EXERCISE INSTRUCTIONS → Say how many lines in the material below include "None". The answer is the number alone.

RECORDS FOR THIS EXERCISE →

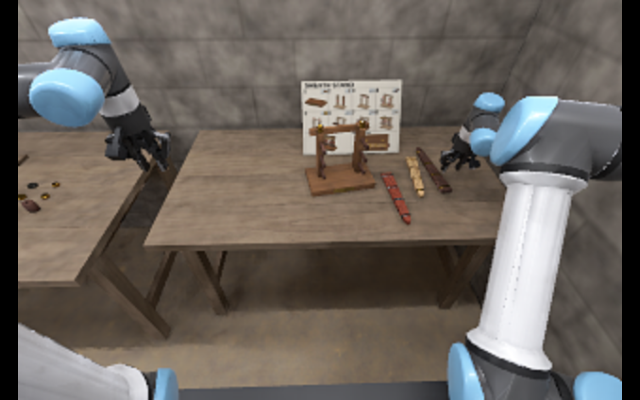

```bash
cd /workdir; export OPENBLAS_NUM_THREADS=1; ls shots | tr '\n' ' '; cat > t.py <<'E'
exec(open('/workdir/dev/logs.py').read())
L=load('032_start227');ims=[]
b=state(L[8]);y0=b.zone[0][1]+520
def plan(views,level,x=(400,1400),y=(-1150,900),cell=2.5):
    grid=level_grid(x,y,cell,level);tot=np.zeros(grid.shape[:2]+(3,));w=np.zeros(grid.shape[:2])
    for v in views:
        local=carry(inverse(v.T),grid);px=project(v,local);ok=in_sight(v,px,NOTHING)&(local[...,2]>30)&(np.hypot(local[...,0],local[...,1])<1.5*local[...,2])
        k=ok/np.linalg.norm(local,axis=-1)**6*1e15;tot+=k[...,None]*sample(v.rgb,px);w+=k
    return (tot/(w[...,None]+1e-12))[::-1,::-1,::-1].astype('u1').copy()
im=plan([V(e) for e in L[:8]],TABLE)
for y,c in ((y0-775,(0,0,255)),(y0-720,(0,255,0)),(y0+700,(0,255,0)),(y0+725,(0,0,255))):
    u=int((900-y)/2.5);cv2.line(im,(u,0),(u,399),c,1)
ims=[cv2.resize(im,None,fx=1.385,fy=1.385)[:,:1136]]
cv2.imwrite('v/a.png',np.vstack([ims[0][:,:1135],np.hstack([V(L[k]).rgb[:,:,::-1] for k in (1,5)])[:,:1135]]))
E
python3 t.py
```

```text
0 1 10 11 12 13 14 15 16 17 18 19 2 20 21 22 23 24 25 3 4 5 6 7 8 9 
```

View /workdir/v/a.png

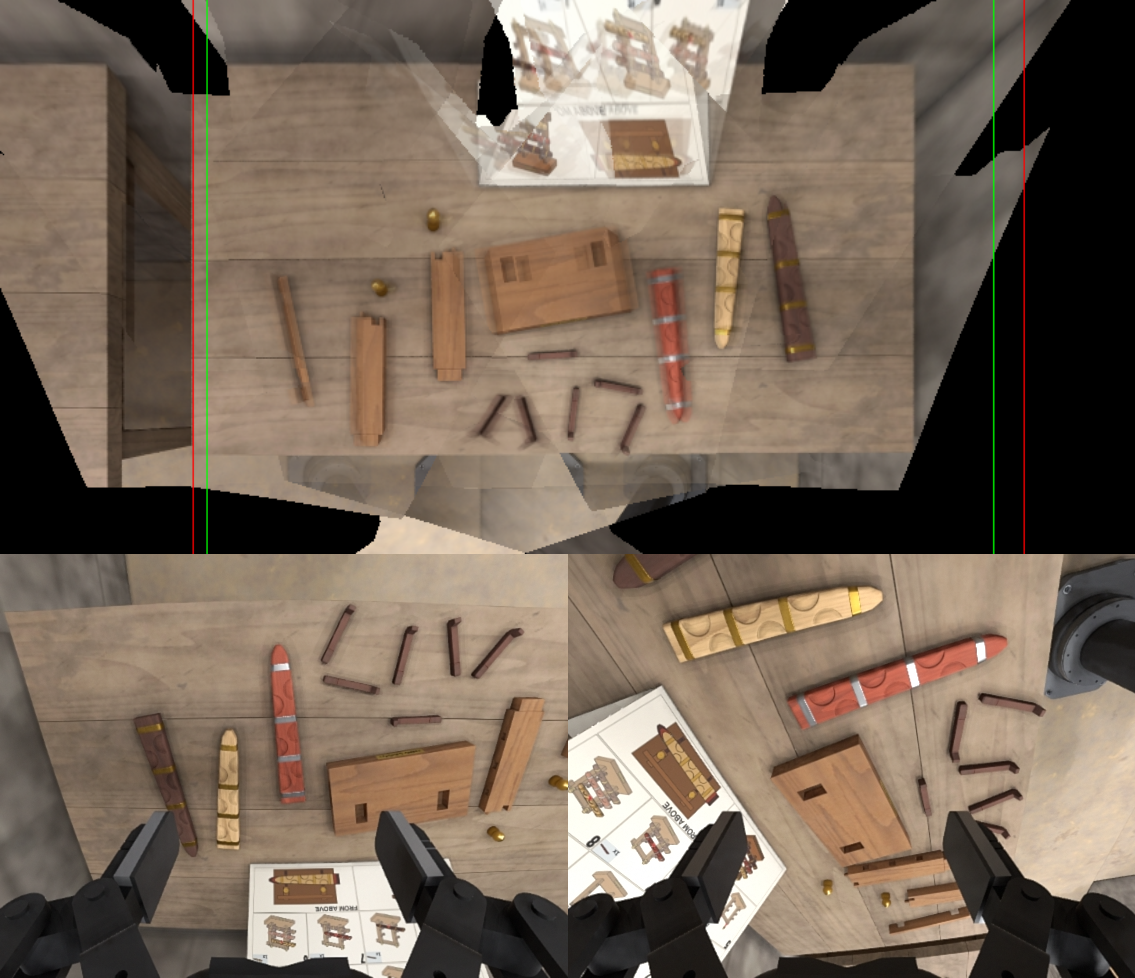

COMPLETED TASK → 3